Cork students visit UCC labs to study impact of plastic pollution
June 7th, 2018
A World Environment Day workshop at University College Cork (UCC) helped a group of sixth class students to study tiny particles of plastics found in various products.
The theme of this year’s World Environment Day, used to raise awareness on urgent environmental issues, was plastic pollution.

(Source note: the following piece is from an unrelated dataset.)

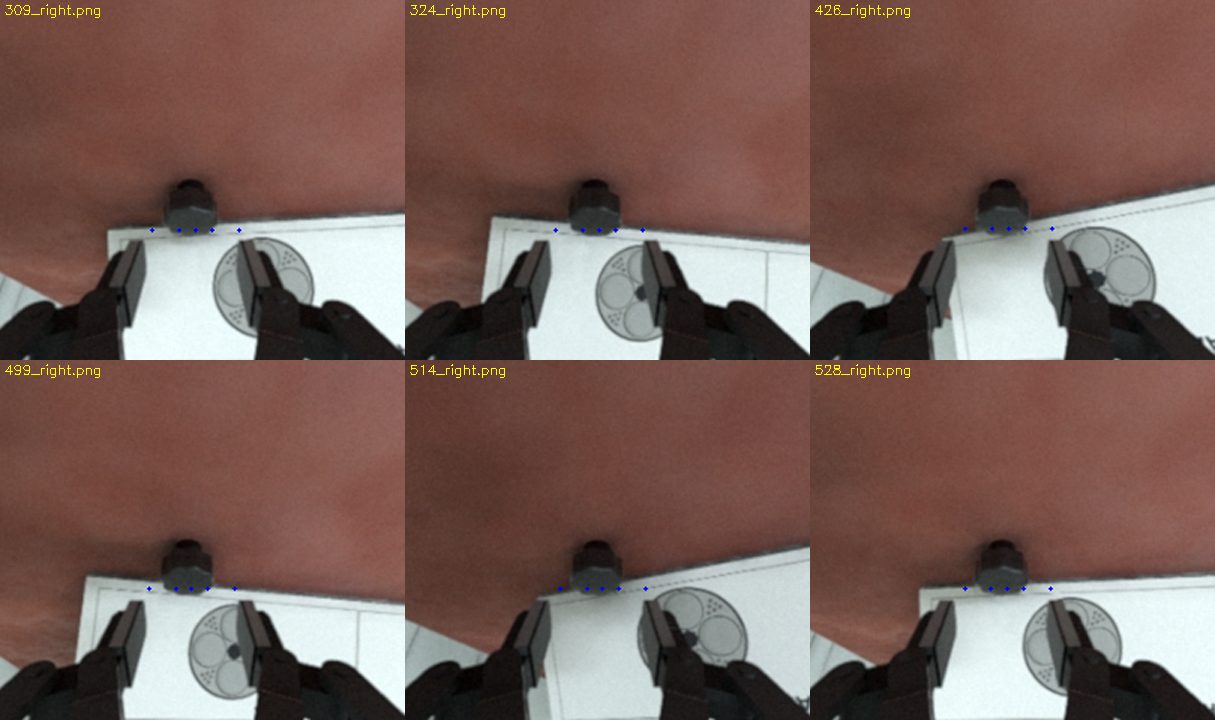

The Eco-Kidz event on Tuesday was organised by UCC’s School of Microbiology and Environmental Research Institute (ERI) and hosted 50 students from St Catherine’s National School.
Students learned about the devastating impact of plastic pollution on earth through entertaining, educational films during their visit to UCC’s Microbiology labs.
Using optical equipment such as microscope students also found an opportunity to spot microplastics in every day, extraordinary items such as nail varnish and glitter.
Microbiologist and UCC lecturer Dr Niall O’Leary said he was happy with the response of the “hugely enthusiastic” students to the workshop.
“It is so important for them to get hands-on experience and become investigators themselves as opposed to getting academic information only,” Dr O’Leary said.
“They became exposed to different aspects of plastic pollution, some of them became upset when we showed them what plastic does to marine animals, but that is the reality of it,” he added.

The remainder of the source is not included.